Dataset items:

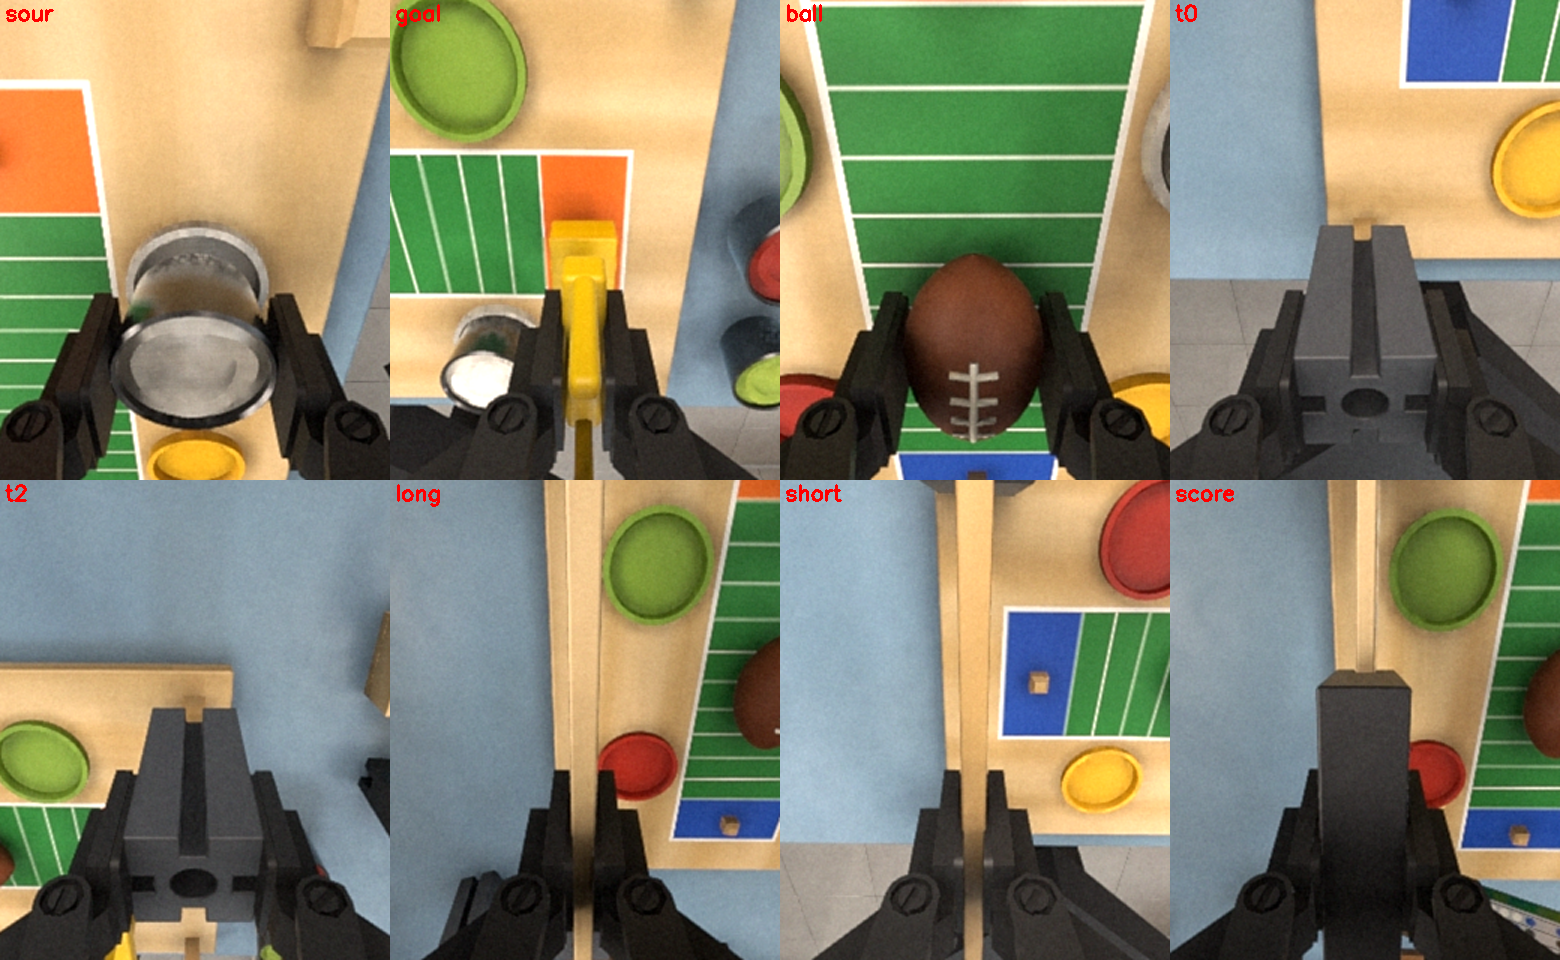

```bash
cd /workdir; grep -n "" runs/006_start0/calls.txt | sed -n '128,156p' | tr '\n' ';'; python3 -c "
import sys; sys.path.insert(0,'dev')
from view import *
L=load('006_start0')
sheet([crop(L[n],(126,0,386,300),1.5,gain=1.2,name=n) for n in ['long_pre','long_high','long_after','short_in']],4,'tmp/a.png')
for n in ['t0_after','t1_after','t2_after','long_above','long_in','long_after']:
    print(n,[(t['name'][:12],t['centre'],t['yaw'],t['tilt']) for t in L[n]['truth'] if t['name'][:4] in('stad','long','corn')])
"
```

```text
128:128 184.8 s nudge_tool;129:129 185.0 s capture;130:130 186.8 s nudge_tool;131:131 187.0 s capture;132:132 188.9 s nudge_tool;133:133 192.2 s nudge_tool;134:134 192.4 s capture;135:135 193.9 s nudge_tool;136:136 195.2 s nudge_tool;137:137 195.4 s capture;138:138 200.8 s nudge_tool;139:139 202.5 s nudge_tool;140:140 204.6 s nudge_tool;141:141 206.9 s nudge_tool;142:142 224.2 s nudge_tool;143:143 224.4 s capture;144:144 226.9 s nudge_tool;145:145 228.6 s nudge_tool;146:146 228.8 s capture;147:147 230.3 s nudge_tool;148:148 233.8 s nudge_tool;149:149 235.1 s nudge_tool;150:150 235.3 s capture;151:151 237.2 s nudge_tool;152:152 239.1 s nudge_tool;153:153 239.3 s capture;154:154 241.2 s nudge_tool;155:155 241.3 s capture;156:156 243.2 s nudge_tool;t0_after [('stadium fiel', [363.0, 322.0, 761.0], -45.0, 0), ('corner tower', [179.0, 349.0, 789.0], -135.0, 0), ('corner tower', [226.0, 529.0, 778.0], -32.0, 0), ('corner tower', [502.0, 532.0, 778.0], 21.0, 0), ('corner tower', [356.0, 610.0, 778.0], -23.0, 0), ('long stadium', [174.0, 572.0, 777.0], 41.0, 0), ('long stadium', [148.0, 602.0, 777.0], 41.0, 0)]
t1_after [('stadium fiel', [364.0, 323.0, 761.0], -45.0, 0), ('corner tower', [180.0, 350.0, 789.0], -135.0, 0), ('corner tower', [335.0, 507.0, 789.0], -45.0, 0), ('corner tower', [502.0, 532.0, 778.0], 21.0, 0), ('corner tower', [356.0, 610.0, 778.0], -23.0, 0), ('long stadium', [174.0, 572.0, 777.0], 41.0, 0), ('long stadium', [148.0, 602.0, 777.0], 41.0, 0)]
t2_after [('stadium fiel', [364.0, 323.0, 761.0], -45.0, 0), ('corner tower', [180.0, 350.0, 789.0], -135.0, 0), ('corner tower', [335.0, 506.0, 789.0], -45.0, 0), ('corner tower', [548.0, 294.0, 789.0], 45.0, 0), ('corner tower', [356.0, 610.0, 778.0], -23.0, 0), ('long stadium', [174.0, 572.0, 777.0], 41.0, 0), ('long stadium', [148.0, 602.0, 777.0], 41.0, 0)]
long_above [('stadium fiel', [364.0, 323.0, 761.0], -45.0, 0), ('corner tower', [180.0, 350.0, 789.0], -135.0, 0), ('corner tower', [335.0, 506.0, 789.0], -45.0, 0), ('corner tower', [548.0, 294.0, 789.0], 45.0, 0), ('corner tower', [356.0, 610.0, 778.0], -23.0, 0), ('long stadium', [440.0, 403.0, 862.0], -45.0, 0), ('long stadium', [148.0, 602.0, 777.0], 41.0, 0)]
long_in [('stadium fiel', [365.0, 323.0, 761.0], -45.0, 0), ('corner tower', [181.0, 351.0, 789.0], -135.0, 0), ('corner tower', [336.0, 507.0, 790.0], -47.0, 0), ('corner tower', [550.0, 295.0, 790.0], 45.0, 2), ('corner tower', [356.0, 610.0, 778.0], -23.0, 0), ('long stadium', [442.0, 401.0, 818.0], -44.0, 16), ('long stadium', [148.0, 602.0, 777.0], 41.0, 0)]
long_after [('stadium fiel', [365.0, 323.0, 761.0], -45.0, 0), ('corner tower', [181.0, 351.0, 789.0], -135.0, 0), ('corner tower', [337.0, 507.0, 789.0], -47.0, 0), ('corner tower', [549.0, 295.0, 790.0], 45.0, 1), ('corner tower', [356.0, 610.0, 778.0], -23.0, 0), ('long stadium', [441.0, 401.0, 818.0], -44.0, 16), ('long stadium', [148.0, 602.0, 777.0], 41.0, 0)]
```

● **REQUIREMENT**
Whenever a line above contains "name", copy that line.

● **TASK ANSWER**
sheet([crop(L[n],(126,0,386,300),1.5,gain=1.2,name=n) for n in ['long_pre','long_high','long_after','short_in']],4,'tmp/a.png')
    print(n,[(t['name'][:12],t['centre'],t['yaw'],t['tilt']) for t in L[n]['truth'] if t['name'][:4] in('stad','long','corn')])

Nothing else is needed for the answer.